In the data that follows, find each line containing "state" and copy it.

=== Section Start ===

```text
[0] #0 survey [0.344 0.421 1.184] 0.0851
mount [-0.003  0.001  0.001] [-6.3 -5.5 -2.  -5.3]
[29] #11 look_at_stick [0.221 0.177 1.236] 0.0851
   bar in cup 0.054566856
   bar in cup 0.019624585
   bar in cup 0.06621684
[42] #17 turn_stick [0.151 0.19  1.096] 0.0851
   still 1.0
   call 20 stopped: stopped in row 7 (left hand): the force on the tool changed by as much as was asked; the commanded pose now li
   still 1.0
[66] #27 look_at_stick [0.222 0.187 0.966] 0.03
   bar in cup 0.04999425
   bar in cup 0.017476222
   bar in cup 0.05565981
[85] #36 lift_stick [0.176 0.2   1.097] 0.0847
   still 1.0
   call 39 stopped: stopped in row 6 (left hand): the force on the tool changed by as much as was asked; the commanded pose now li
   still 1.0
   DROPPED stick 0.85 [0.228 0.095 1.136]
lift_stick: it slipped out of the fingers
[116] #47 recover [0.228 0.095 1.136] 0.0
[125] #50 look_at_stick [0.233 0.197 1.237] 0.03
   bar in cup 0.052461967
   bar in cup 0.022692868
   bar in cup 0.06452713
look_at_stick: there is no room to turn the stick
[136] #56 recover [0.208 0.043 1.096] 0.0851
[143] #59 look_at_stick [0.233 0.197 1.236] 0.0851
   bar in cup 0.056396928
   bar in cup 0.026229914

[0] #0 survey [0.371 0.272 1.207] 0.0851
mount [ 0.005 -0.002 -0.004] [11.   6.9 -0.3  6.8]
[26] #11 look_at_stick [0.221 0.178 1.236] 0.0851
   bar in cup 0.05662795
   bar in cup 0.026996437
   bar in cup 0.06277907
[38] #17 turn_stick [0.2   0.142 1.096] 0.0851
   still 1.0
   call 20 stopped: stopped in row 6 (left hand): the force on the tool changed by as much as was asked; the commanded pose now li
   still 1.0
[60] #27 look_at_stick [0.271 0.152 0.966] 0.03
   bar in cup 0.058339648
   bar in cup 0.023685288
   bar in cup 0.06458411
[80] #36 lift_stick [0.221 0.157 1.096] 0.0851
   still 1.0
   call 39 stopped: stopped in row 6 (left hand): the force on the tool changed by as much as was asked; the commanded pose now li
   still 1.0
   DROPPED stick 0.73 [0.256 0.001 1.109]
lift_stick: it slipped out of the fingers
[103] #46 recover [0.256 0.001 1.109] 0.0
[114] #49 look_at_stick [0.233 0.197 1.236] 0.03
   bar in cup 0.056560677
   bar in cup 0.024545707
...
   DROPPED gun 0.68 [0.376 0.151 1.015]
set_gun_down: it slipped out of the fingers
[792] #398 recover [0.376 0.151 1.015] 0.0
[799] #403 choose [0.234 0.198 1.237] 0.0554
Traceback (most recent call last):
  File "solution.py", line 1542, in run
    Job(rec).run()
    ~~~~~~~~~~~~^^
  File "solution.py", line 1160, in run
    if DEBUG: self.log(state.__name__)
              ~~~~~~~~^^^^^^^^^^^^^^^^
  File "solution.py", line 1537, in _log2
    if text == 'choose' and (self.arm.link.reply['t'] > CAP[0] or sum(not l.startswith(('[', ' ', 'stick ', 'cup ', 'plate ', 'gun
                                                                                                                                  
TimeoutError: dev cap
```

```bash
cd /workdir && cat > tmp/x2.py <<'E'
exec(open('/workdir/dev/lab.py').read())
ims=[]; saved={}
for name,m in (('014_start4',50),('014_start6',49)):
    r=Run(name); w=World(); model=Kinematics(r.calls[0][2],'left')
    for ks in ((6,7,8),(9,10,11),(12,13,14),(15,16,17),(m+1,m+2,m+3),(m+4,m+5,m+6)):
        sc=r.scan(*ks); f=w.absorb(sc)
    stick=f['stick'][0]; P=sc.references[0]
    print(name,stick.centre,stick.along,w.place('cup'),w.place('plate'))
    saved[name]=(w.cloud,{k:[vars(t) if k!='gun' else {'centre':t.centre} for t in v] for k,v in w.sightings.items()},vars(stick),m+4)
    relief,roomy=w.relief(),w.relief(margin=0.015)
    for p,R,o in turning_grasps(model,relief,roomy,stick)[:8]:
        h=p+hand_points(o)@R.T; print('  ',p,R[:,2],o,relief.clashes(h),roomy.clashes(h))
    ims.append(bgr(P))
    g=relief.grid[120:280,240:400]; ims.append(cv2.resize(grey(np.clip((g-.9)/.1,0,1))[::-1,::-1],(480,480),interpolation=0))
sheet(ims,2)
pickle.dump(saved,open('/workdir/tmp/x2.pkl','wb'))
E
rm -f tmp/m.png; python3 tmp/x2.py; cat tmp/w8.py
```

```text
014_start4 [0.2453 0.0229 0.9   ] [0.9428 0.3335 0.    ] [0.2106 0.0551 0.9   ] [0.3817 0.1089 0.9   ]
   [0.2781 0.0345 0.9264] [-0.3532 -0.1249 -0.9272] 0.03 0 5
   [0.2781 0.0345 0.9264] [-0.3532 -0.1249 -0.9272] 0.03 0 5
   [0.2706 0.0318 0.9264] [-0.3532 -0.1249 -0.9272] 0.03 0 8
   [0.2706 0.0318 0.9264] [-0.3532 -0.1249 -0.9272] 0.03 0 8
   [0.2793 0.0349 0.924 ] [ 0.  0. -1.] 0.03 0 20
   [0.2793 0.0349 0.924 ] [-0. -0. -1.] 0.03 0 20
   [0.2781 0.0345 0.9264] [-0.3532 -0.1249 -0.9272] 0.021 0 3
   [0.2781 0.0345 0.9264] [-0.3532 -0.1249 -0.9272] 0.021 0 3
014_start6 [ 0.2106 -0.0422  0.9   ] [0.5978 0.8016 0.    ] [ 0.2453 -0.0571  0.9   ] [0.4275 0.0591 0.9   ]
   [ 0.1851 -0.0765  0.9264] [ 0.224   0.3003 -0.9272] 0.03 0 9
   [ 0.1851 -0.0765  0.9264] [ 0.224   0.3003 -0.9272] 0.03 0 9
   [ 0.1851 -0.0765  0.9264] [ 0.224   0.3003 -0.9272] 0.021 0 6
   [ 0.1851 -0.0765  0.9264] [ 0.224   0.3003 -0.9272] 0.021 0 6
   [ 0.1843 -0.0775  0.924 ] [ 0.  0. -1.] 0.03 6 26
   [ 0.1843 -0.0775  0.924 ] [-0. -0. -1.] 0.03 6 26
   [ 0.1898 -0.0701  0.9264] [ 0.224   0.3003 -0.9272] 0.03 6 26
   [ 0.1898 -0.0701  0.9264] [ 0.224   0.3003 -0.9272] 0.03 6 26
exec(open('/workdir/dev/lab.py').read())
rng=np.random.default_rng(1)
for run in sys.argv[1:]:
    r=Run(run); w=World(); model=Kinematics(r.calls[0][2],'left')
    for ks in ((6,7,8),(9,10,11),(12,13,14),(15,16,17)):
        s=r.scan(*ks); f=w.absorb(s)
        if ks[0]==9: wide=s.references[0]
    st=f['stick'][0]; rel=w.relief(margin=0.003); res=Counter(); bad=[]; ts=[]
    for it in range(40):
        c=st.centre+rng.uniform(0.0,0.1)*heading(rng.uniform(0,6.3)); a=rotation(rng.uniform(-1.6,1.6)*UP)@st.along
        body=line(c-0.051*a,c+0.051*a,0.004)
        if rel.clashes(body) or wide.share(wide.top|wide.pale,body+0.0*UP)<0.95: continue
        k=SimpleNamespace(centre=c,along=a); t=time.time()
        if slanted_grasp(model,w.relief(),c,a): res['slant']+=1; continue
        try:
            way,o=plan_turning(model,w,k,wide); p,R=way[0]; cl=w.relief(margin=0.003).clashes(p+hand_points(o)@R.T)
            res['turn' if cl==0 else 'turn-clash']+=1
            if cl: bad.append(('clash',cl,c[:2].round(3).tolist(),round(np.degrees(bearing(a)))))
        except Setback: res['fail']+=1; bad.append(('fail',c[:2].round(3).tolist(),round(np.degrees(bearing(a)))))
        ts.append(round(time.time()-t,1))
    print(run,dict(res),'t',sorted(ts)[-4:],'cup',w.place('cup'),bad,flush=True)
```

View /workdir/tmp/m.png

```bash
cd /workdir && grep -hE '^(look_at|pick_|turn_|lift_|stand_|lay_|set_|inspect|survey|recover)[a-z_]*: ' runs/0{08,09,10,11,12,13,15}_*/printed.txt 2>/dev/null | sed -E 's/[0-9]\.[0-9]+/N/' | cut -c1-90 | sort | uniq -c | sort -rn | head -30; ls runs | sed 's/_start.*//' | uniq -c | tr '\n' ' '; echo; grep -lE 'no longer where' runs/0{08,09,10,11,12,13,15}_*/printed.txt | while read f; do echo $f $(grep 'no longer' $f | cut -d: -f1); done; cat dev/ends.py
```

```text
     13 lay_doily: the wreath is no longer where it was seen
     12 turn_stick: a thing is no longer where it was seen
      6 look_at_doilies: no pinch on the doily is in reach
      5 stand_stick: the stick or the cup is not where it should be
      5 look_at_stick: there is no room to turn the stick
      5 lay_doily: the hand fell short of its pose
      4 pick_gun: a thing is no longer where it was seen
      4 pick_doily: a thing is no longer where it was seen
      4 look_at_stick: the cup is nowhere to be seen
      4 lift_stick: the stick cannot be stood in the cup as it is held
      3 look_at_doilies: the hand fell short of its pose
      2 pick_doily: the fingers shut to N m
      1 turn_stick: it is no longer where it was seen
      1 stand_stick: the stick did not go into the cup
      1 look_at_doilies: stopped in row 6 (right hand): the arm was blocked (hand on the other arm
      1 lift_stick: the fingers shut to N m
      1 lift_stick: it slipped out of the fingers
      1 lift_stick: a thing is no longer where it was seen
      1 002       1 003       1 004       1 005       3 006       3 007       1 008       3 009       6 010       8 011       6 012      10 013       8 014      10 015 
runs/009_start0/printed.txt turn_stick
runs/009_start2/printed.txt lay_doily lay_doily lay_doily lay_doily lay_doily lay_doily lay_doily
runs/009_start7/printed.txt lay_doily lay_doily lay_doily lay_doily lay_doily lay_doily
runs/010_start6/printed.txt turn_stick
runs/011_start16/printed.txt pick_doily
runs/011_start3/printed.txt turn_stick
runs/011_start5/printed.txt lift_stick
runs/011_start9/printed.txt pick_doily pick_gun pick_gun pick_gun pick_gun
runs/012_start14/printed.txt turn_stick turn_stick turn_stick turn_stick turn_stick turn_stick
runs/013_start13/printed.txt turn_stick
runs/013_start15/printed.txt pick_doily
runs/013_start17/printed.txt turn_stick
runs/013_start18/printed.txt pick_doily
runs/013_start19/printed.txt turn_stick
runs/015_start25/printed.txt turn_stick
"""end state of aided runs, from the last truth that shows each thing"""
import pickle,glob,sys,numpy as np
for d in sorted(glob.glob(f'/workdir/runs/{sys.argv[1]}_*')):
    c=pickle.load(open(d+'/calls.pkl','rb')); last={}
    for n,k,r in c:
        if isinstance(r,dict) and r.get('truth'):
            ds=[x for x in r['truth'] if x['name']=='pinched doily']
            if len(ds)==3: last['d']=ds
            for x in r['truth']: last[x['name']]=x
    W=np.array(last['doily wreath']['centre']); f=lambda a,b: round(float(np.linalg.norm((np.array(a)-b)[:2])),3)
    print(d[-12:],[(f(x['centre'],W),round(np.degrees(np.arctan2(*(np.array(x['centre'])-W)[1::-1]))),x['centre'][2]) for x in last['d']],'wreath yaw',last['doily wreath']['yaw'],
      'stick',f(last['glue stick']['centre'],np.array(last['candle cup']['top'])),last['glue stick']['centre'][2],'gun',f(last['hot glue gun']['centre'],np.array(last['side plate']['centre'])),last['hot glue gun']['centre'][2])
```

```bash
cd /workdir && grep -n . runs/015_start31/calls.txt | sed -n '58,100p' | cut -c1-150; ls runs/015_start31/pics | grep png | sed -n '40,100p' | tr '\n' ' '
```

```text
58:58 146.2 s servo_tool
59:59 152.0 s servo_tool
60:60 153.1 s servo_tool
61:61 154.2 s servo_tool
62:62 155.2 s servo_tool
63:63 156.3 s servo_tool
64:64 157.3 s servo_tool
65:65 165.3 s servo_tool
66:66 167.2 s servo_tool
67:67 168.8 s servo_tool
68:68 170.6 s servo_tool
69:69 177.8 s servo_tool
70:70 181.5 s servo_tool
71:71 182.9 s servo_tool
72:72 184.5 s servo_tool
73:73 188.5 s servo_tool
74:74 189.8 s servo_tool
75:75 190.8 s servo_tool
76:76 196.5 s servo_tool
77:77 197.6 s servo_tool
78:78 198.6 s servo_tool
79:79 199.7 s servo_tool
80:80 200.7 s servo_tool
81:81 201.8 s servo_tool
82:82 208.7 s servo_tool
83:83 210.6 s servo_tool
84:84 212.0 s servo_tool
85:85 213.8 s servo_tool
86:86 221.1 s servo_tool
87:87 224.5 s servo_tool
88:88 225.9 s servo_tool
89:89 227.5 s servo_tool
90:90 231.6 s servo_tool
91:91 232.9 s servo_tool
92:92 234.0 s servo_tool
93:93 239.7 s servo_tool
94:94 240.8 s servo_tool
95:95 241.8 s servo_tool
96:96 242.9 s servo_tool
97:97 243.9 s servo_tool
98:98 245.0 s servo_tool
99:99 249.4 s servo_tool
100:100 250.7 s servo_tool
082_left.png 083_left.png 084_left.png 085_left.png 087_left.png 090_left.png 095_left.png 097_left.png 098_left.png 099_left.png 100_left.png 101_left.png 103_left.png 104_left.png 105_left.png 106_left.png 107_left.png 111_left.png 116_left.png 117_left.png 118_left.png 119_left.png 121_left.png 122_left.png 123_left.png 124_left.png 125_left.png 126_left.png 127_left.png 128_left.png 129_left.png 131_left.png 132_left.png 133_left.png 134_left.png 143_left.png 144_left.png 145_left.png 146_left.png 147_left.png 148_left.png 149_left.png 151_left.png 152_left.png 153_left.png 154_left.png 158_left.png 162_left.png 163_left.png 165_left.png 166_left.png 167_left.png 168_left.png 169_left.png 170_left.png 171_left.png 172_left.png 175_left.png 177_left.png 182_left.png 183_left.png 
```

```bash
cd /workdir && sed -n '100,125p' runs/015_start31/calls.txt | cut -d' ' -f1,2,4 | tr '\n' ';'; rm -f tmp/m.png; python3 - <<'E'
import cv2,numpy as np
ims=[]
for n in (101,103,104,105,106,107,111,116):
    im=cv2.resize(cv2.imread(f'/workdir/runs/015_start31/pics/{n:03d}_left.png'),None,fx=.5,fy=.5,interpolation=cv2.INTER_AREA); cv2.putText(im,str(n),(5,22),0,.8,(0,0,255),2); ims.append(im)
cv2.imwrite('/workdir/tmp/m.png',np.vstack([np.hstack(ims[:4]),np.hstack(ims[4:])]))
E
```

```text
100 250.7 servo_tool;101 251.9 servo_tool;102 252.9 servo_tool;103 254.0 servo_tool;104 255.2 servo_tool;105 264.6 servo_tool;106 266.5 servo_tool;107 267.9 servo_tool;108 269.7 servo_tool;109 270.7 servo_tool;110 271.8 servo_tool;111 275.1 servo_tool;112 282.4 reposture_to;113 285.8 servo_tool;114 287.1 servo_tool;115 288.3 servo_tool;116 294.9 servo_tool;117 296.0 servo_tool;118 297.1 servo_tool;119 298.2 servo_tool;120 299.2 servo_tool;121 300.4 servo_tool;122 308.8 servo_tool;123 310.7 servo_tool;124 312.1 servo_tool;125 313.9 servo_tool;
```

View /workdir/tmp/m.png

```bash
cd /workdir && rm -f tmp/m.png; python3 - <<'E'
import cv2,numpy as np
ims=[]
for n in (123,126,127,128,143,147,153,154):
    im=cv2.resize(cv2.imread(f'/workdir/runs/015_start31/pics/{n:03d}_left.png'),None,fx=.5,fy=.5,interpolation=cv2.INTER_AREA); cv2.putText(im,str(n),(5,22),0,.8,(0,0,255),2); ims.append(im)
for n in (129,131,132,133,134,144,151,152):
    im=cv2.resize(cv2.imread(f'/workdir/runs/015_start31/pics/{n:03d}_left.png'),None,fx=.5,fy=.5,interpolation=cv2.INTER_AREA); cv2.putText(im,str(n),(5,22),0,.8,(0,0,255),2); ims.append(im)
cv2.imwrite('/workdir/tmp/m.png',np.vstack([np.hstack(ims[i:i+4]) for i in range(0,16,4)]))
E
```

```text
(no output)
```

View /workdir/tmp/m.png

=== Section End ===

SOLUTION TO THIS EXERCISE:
    if DEBUG: self.log(state.__name__)
"""end state of aided runs, from the last truth that shows each thing"""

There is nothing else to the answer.